Dear Donagh, Thank you for your website, and thank your colleague Simon for me. I enjoy the new material every month and I always look forward to it. I don’t think I'd have the courage to put myself out there in public every month in the way that you do. My own problem is related to this. In my job I have to speak in public; I'm a lecturer in […] Institute of Technology. You would expect that I would have become used to it by now, but I am as nervous before a lecture as I was when I started about ten years ago. The subject-matter is not the problem; the problem is facing a crowd.. I feel as nervous as a kitten, even though I am twice their age. My throat tightens and I hear myself speaking in an unnatural voice. Afterwards I'm exhausted for hours. I’m becoming very tired of it. I can't understand it. I've read books on public speaking, but they make my situation worse, if anything. Since I read you every month I thought I might ask your view about this. You always have suggestions; would you pitch a few this way please? J.

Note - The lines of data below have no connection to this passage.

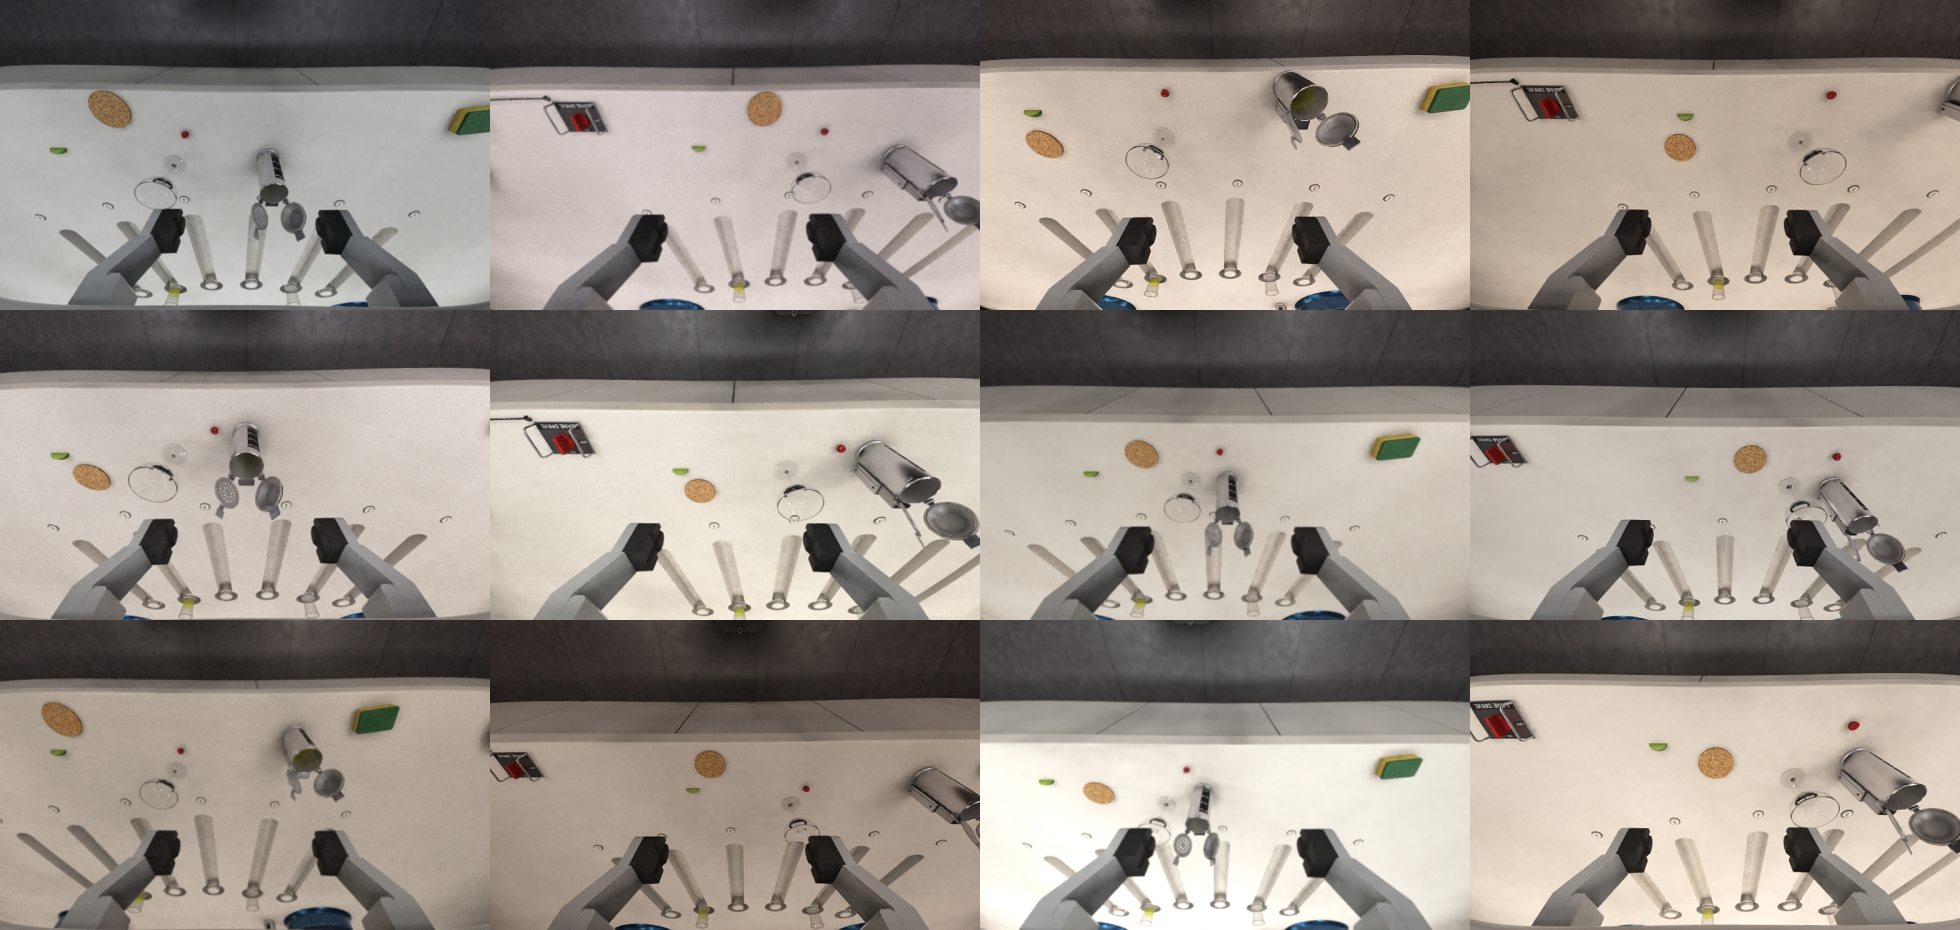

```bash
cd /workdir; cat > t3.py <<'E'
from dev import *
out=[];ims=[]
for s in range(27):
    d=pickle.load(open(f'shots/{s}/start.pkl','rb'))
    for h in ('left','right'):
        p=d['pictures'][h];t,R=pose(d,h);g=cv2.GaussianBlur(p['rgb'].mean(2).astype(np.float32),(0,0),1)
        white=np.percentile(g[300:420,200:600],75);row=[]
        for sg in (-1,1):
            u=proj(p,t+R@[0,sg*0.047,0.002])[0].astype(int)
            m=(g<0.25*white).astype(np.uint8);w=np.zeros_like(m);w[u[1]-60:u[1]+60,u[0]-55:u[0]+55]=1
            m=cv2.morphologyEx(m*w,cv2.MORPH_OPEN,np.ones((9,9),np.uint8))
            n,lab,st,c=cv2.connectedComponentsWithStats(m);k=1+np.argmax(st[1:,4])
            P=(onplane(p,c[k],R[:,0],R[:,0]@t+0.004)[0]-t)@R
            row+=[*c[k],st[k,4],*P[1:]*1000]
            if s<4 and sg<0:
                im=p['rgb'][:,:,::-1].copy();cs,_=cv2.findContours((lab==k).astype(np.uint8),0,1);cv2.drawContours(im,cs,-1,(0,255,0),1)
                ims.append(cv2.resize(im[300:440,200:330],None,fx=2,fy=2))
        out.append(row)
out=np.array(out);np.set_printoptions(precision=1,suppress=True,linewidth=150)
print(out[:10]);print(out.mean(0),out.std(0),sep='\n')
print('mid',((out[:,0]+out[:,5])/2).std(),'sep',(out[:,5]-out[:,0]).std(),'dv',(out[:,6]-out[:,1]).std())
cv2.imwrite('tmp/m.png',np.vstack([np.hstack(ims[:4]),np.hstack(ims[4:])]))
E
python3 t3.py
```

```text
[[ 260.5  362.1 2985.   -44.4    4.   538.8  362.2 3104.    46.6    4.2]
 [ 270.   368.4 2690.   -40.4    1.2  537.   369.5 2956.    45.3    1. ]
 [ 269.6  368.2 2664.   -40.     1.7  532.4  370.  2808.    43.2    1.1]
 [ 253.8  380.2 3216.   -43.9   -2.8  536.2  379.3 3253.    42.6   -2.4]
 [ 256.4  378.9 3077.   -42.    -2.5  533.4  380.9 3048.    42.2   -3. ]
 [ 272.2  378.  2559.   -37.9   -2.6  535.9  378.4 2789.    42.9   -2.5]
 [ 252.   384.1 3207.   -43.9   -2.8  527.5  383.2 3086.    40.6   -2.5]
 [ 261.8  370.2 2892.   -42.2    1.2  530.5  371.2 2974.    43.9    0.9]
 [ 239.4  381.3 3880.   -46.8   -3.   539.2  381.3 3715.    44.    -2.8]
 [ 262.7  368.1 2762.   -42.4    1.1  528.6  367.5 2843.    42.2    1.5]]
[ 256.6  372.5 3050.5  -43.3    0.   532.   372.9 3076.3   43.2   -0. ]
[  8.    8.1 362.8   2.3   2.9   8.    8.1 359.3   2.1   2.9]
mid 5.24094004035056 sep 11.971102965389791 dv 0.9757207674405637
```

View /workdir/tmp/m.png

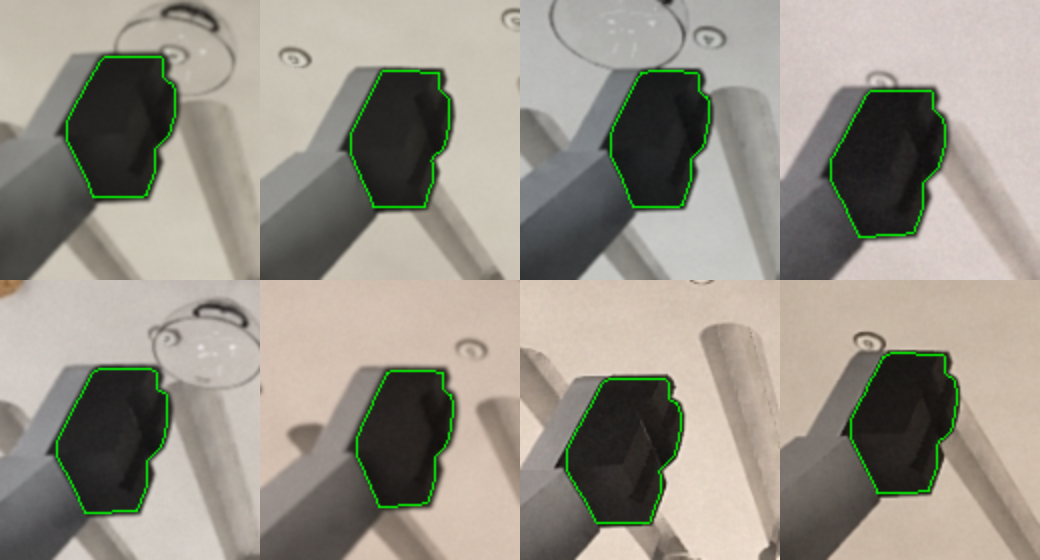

    Dear J, Thanks for your kind words. Yes, ten years is a long time to have a dry throat. And the hours of exhaustion…. Yes, I’ll share your woes and make a few suggestions.
    I have to do a lot of public speaking too. Unlike you, I don’t find it a strain. But I will never forget the beginning - and especially the time before the beginning. I lived in dread of the day when I would have to speak in public. In practice sessions my knees used to knock and I used to crouch down like a beaten dog. Left to myself I would never have started. When I did start, it was awful: one of the audience began to laugh so much that she had to leave. I hadn’t said anything funny; she was laughing at me, and I knew it. The odd thing is that I don’t remember any more after that. No I didn’t pass out or anything! Maybe I've just suppressed the memory. But somehow I recovered from that terrible day long ago.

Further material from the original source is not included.